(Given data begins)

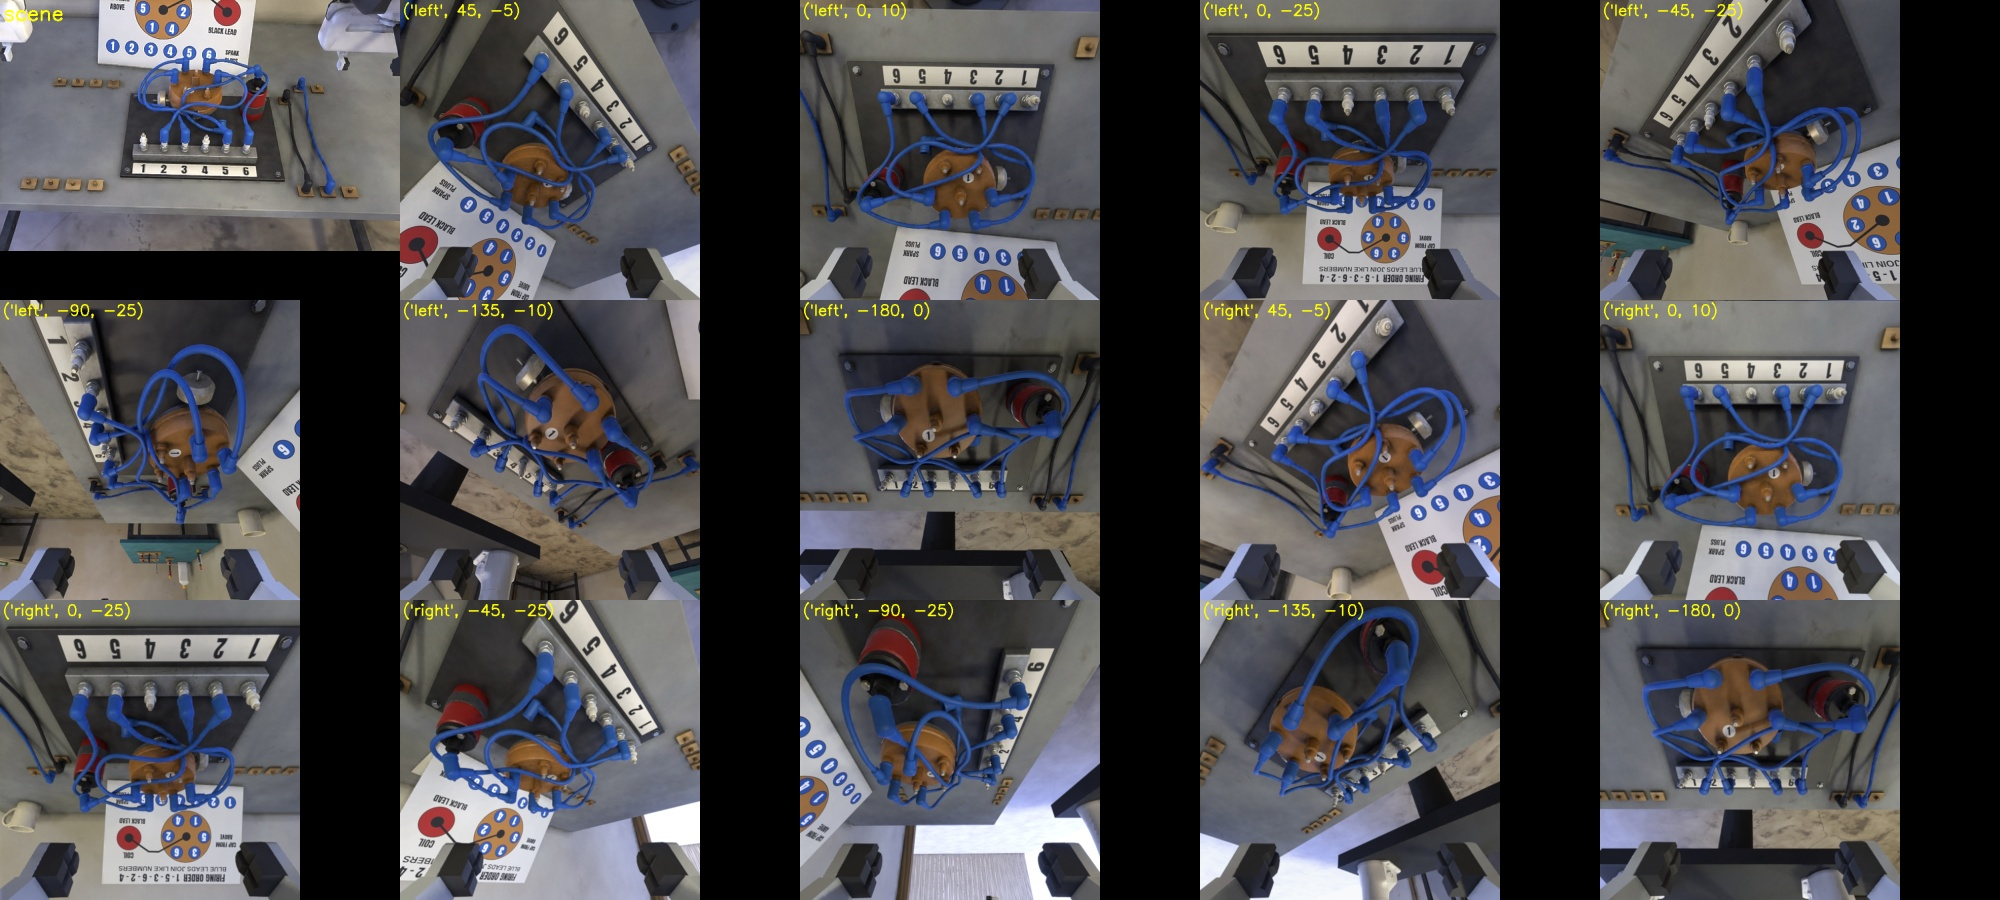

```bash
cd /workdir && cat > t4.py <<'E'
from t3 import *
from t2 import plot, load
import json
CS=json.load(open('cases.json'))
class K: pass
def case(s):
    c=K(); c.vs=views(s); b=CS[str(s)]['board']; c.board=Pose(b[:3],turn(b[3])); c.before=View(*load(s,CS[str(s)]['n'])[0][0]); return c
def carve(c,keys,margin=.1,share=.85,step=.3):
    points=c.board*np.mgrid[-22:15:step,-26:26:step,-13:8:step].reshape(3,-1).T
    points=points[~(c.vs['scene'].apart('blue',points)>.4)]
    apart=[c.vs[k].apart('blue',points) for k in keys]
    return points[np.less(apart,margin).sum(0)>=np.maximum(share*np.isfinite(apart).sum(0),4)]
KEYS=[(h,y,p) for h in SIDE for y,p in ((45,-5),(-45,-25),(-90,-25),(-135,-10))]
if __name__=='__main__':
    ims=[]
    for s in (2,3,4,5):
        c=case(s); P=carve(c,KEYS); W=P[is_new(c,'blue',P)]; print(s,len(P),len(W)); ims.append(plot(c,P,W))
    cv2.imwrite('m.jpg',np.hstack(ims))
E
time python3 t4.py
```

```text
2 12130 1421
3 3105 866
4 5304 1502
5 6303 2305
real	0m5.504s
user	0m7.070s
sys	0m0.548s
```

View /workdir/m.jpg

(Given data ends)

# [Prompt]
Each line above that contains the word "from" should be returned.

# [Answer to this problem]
from t3 import *
from t2 import plot, load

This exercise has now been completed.